By modelling the animals' behaviour, she and her colleagues have been able to correct theories about how macaques interact.

The models create "agents" programmed with rules.  The researchers can compare the way they work with the behaviour observed.

"This kind of agent-based modelling is really a new way of doing science," said Dr Bryson.

"Previously, scientists have been limited to trying to understand animal behaviour by making observations and then developing theories that fit.

"Agent-based modelling techniques let us invent and remove behaviours to test explanations of what we see in nature.

Now we can test these theories using agents to give us a better understanding of complex behaviours," she said.

Macaques live in two different sorts of societies.  Despotic groups have a clear hierarchy of rankings.
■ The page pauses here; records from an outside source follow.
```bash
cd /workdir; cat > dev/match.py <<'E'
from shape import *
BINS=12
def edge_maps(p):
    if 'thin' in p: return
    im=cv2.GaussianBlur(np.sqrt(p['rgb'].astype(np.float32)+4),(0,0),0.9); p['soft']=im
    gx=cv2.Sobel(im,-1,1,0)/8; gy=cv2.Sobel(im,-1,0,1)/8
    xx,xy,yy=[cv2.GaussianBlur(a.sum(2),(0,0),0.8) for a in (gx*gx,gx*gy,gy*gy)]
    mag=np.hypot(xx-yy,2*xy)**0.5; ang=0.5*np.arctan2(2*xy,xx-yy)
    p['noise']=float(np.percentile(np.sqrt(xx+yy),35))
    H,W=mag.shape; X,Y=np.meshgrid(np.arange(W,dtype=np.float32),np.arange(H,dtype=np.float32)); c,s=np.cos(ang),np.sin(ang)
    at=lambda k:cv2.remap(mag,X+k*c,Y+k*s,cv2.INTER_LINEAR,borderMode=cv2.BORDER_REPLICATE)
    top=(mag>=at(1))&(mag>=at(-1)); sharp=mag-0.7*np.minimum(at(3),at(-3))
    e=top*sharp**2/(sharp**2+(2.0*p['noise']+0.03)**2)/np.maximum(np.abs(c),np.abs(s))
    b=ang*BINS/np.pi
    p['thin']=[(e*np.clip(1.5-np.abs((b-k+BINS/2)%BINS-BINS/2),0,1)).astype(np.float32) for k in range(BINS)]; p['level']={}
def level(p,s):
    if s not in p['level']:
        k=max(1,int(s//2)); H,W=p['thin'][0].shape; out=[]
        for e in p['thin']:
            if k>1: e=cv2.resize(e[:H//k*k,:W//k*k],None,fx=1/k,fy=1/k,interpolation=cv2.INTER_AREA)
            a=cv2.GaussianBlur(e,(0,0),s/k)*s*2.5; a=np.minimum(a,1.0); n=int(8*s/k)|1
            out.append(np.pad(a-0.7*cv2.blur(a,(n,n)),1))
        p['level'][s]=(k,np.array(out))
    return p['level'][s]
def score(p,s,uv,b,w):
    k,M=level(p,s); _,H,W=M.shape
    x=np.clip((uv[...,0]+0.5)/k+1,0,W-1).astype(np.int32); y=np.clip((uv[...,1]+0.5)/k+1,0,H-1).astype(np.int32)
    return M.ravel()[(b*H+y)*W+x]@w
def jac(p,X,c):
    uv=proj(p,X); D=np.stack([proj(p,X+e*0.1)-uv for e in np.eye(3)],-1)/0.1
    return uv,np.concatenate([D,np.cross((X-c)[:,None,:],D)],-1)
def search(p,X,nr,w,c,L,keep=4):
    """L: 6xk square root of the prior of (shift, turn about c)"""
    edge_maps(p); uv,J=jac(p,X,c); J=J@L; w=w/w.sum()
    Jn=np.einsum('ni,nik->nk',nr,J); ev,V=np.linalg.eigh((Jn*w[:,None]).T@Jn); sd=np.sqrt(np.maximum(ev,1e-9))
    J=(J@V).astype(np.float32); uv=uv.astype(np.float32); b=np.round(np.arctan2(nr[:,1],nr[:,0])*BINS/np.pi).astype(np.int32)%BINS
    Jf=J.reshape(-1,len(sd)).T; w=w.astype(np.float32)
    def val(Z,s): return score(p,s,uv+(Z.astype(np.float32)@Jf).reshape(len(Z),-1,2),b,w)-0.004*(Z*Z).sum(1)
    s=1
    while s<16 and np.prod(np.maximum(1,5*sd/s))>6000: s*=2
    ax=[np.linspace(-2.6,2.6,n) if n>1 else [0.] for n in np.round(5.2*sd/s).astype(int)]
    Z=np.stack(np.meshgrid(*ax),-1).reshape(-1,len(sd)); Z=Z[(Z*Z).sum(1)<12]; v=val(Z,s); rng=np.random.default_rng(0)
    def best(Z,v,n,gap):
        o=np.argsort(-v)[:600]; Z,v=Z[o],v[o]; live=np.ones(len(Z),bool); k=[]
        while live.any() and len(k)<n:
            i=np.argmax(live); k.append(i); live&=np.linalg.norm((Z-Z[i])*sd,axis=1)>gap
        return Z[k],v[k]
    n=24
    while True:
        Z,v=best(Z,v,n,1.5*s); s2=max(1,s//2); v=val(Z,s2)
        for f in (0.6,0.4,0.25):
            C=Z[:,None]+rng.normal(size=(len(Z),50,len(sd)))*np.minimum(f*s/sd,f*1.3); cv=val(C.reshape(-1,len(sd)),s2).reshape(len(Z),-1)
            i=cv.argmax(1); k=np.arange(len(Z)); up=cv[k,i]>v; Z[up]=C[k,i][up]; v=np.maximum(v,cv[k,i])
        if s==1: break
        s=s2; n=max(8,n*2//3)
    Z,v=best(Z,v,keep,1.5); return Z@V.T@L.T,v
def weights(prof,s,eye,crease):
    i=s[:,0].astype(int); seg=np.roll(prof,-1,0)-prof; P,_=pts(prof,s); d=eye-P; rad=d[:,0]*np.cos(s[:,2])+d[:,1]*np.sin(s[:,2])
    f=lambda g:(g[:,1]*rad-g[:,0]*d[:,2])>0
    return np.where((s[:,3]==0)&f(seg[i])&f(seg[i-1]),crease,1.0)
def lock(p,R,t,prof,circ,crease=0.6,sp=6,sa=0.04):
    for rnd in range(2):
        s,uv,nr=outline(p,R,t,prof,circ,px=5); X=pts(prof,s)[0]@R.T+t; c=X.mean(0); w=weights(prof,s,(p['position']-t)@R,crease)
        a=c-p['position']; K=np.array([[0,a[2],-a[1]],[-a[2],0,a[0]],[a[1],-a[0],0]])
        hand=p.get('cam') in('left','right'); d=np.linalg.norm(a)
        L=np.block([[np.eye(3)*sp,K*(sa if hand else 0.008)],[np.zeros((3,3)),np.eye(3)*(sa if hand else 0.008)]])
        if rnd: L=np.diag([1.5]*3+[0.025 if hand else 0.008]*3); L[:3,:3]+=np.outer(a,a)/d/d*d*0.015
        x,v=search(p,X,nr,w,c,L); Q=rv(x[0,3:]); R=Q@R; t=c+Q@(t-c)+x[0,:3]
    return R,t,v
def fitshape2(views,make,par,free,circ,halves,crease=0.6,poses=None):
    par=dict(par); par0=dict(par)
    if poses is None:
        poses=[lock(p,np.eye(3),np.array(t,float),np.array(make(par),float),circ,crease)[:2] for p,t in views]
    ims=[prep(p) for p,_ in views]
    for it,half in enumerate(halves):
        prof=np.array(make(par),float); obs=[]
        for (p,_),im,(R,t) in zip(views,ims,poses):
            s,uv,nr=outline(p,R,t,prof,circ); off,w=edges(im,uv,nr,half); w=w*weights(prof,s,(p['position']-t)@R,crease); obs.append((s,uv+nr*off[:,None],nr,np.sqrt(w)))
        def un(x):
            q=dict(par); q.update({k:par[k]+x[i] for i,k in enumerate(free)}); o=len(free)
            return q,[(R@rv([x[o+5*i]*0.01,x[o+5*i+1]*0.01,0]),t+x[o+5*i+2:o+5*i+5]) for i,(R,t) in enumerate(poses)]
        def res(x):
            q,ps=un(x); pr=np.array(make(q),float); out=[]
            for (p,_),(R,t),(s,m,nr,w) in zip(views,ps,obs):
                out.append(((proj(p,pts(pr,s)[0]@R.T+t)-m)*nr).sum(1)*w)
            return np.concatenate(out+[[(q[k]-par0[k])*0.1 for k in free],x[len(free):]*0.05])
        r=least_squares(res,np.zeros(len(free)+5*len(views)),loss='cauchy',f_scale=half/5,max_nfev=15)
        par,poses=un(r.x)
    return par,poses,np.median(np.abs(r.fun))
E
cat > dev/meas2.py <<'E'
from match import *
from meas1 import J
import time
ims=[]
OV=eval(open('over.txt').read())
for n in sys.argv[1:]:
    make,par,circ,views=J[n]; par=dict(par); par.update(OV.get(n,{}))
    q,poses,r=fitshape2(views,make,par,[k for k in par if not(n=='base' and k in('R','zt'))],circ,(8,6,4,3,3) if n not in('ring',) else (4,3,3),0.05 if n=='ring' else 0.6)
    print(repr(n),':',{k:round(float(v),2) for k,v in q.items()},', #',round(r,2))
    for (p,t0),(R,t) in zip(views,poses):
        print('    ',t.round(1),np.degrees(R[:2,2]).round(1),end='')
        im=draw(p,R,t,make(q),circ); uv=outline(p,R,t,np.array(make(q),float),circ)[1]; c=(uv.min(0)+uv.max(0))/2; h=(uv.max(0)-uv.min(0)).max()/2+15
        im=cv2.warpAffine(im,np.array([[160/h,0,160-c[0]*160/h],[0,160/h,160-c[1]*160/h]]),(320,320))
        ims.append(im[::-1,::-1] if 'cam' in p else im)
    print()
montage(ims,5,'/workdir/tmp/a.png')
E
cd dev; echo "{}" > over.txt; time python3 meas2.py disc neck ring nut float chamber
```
The animal fight rarely but violently when they do.  Egalitarian groups (such as the one illustrated above) have a less rigid hierarchy and more, but less serious, spats.

Dr Bryson and her colleagues used a model to correct a previous model about the differences between these groups.

"By changing the amount of space between troop members, you can create models of despotic and egalitarian groups of agents," she said.

"Then you can show that the despotic agents do better in the conditions we find despotic macaques in the wild. The same holds for egalitarian macaques.

"The violence and lack of reconciliation in despotic groups comes down to the fact that they don’t like living on top of each other.

"By hugging and making up after fights, the egalitarians spend more time close to each other.  This makes them safer in environments where there are predators.

"This is a simply explanation for what we see in the wild, and it explains why some groups have a different range of behaviours than others," she said.

Dr Bryson describes her research in a special edition of Philosophical Transactions of the Royal Society B (September 2007), which deals with various aspects of modelling natural action selection.